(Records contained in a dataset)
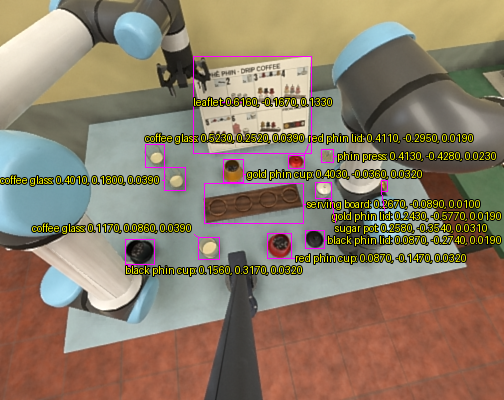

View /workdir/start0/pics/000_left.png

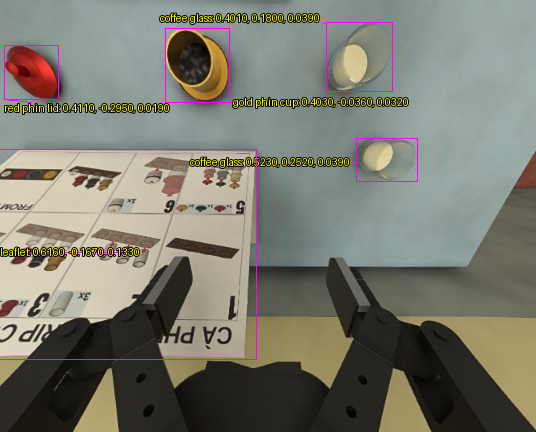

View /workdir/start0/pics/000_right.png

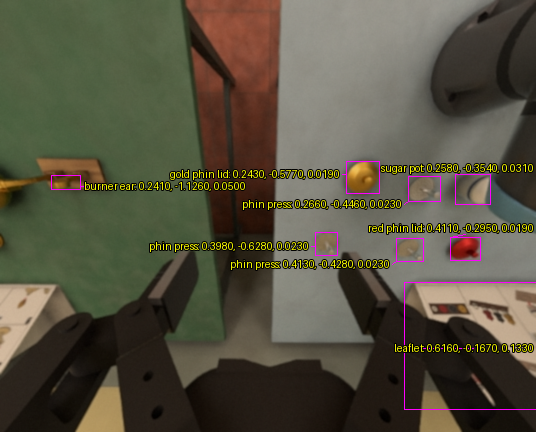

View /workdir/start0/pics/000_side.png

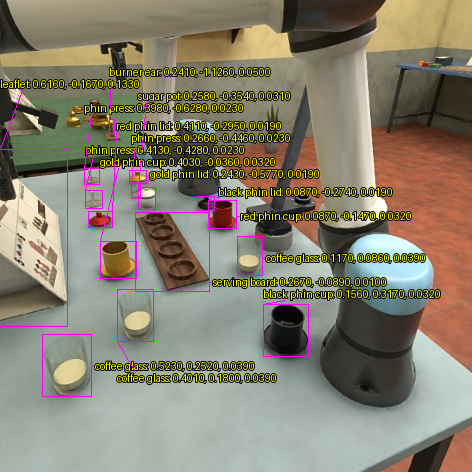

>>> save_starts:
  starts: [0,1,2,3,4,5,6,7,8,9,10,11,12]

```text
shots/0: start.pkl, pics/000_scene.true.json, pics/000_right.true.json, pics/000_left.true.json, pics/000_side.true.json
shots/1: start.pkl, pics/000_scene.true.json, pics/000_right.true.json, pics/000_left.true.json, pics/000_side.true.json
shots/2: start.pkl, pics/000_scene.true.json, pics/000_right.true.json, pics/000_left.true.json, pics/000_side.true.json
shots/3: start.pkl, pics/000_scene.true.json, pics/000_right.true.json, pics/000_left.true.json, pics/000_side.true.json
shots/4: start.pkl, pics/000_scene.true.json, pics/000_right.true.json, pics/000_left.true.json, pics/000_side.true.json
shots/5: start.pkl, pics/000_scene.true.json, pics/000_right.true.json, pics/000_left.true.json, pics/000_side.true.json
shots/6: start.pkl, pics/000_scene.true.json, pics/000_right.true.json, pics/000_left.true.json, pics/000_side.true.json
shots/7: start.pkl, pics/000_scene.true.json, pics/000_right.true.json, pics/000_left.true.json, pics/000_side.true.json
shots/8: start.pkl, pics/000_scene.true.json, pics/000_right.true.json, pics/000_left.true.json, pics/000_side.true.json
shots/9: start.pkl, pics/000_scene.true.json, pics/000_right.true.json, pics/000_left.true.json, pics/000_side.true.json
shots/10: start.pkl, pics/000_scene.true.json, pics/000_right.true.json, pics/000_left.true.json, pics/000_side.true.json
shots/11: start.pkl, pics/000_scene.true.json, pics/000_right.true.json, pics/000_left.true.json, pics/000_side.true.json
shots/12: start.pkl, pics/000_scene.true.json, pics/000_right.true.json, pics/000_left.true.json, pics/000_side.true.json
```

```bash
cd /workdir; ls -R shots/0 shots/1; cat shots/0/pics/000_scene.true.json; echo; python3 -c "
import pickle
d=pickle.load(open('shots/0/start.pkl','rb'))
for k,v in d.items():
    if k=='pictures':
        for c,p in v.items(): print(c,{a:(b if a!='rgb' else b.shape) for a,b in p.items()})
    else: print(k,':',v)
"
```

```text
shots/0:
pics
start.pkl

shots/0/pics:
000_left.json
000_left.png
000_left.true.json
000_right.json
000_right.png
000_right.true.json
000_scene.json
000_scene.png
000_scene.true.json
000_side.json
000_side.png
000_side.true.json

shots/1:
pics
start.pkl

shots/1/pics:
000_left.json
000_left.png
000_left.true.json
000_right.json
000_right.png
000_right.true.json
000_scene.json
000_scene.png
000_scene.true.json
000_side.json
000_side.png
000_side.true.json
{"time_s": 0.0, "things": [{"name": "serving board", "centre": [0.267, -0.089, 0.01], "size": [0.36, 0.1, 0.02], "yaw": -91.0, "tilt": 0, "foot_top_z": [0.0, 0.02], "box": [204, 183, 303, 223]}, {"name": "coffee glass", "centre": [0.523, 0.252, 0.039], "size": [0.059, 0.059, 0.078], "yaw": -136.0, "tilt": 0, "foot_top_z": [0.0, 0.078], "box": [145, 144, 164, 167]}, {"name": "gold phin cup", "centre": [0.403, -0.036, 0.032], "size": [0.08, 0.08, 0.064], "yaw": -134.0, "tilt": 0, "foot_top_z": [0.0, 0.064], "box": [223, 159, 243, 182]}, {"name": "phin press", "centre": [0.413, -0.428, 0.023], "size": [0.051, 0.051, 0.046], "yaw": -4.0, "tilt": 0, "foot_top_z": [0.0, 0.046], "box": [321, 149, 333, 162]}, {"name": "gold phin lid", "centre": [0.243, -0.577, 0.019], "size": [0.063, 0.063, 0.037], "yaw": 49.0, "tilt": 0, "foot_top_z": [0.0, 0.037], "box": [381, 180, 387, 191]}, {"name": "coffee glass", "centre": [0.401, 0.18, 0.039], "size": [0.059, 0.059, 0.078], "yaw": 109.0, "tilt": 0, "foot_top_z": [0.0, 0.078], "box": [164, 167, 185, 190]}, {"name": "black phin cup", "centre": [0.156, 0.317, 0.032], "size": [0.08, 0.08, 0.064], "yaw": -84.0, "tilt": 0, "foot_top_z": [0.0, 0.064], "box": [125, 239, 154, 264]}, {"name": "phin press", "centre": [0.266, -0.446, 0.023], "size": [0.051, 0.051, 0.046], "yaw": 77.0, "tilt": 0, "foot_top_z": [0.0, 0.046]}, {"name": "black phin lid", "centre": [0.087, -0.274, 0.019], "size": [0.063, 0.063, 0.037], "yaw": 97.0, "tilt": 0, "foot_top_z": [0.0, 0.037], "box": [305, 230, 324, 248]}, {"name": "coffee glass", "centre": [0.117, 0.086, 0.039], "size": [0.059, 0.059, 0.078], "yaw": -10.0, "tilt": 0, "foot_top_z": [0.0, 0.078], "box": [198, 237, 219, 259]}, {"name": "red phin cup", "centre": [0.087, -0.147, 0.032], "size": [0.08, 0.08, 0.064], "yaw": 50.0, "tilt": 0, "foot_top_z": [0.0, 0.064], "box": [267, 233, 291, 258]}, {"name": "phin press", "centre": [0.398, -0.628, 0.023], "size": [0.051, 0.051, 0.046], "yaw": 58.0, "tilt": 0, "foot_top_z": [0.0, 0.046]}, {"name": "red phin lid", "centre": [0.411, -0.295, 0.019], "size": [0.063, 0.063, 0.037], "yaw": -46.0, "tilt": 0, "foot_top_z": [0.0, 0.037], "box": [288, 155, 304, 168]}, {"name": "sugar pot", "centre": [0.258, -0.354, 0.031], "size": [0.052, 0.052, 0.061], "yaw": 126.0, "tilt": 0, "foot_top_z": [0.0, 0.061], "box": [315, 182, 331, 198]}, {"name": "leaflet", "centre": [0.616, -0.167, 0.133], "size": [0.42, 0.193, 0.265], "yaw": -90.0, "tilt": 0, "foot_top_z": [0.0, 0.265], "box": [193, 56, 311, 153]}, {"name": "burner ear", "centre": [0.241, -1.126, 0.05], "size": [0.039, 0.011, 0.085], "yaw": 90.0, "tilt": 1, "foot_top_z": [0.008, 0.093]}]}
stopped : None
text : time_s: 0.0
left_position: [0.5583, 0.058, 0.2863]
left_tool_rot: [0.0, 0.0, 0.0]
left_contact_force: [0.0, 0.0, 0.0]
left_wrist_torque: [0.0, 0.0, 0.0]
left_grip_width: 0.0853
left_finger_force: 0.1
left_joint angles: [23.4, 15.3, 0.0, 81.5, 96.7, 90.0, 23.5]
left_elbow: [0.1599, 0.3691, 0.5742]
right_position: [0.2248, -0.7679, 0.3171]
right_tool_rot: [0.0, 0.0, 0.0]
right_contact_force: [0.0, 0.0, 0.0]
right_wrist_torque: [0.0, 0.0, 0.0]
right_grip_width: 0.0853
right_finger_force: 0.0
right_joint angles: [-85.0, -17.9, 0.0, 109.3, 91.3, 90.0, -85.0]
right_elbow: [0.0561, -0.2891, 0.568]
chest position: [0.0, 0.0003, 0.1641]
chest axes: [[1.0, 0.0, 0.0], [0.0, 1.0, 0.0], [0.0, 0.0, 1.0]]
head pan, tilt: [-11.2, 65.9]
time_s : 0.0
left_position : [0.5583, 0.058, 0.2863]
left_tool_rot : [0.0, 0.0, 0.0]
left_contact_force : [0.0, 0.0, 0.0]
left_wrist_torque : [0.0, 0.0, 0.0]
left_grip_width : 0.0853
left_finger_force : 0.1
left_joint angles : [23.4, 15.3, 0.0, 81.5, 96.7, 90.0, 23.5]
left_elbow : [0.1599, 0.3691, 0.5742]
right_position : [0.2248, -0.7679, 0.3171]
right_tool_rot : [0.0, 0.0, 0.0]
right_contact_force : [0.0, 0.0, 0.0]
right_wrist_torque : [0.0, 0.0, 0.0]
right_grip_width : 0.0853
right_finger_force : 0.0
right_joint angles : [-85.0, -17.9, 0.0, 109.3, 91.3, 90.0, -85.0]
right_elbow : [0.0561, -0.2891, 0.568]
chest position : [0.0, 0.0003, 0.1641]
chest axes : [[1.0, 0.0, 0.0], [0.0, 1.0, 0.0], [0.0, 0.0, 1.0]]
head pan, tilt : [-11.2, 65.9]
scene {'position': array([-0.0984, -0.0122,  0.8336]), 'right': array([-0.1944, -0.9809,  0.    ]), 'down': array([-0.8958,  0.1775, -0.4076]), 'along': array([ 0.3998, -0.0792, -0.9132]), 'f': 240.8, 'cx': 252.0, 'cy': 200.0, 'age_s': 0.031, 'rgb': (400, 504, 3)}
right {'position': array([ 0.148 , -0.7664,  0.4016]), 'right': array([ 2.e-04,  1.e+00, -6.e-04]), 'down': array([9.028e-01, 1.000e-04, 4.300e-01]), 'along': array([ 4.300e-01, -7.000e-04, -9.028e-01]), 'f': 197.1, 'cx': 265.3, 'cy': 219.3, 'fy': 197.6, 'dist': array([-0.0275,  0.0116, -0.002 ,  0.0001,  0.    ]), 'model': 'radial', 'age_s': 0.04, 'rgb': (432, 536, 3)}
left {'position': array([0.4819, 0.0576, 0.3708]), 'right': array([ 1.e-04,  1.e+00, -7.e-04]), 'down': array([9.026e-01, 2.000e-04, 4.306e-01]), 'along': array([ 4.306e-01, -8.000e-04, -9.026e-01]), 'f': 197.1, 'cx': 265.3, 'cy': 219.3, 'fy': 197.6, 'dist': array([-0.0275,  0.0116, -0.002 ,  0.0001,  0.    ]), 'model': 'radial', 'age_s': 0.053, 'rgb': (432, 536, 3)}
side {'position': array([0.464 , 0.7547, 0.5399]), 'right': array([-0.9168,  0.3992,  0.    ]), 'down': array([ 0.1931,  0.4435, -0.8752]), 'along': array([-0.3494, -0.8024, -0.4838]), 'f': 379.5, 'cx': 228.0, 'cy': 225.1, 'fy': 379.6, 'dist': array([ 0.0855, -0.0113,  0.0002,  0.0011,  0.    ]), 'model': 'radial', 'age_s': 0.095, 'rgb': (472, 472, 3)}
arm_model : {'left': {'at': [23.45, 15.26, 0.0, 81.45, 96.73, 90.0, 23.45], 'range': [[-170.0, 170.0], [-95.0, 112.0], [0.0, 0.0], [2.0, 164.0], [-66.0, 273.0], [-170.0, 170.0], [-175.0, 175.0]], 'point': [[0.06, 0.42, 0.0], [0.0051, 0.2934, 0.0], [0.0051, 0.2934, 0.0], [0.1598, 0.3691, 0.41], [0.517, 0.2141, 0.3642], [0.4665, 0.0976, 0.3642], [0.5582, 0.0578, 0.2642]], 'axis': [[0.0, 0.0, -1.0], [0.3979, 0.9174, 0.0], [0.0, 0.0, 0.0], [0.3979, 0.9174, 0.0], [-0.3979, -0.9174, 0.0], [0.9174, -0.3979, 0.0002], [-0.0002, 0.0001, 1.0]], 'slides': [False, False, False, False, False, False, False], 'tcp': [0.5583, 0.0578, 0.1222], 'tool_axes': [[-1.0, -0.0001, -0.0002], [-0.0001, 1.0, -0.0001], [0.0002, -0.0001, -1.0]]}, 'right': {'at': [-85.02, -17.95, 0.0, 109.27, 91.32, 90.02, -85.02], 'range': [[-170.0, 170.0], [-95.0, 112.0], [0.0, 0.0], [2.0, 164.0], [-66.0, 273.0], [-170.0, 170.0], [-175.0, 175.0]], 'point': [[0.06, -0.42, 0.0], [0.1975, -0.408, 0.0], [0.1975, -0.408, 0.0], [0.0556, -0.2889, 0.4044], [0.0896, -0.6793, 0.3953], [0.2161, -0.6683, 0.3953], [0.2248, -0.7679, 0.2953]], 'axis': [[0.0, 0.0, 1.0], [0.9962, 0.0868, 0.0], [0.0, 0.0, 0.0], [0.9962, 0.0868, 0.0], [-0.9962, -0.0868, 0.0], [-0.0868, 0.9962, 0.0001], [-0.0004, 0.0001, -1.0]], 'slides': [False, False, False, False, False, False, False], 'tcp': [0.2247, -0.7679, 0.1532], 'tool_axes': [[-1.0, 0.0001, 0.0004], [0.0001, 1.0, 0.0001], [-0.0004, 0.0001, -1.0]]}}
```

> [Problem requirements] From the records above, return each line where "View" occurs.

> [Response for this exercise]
View /workdir/start0/pics/000_left.png
View /workdir/start0/pics/000_right.png
View /workdir/start0/pics/000_side.png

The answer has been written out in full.